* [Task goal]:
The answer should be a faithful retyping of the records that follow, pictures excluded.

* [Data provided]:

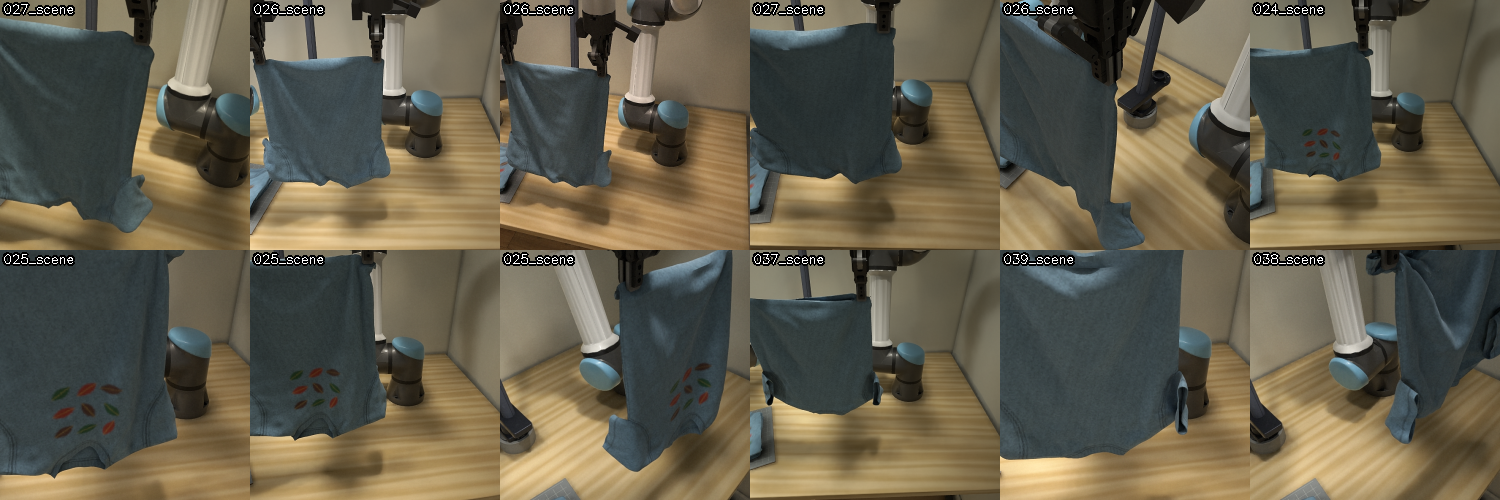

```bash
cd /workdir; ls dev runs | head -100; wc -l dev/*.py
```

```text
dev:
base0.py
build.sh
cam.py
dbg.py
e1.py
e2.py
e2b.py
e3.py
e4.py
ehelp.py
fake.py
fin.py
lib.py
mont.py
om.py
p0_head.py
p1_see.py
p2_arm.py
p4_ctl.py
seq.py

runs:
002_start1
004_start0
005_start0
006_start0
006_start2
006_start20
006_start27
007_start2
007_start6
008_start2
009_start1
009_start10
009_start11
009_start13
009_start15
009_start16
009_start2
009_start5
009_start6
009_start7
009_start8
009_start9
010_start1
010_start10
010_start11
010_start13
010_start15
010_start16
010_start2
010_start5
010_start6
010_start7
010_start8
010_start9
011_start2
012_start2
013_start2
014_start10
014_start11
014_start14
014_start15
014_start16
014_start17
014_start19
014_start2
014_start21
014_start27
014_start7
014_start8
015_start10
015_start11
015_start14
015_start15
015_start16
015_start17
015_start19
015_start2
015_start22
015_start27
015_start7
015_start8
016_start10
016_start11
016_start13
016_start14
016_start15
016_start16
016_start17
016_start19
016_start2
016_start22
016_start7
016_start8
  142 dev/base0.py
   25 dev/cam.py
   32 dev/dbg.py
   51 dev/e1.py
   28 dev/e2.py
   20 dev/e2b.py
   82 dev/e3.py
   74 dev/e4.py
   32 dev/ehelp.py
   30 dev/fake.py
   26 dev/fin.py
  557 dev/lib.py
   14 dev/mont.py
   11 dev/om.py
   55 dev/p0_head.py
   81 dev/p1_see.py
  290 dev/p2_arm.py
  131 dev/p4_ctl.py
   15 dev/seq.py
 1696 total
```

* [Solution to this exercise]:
```bash
cd /workdir; ls dev runs | head -100; wc -l dev/*.py
```

```text
dev:
base0.py
build.sh
cam.py
dbg.py
e1.py
e2.py
e2b.py
e3.py
e4.py
ehelp.py
fake.py
fin.py
lib.py
mont.py
om.py
p0_head.py
p1_see.py
p2_arm.py
p4_ctl.py
seq.py

runs:
002_start1
004_start0
005_start0
006_start0
006_start2
006_start20
006_start27
007_start2
007_start6
008_start2
009_start1
009_start10
009_start11
009_start13
009_start15
009_start16
009_start2
009_start5
009_start6
009_start7
009_start8
009_start9
010_start1
010_start10
010_start11
010_start13
010_start15
010_start16
010_start2
010_start5
010_start6
010_start7
010_start8
010_start9
011_start2
012_start2
013_start2
014_start10
014_start11
014_start14
014_start15
014_start16
014_start17
014_start19
014_start2
014_start21
014_start27
014_start7
014_start8
015_start10
015_start11
015_start14
015_start15
015_start16
015_start17
015_start19
015_start2
015_start22
015_start27
015_start7
015_start8
016_start10
016_start11
016_start13
016_start14
016_start15
016_start16
016_start17
016_start19
016_start2
016_start22
016_start7
016_start8
  142 dev/base0.py
   25 dev/cam.py
   32 dev/dbg.py
   51 dev/e1.py
   28 dev/e2.py
   20 dev/e2b.py
   82 dev/e3.py
   74 dev/e4.py
   32 dev/ehelp.py
   30 dev/fake.py
   26 dev/fin.py
  557 dev/lib.py
   14 dev/mont.py
   11 dev/om.py
   55 dev/p0_head.py
   81 dev/p1_see.py
  290 dev/p2_arm.py
  131 dev/p4_ctl.py
   15 dev/seq.py
 1696 total
```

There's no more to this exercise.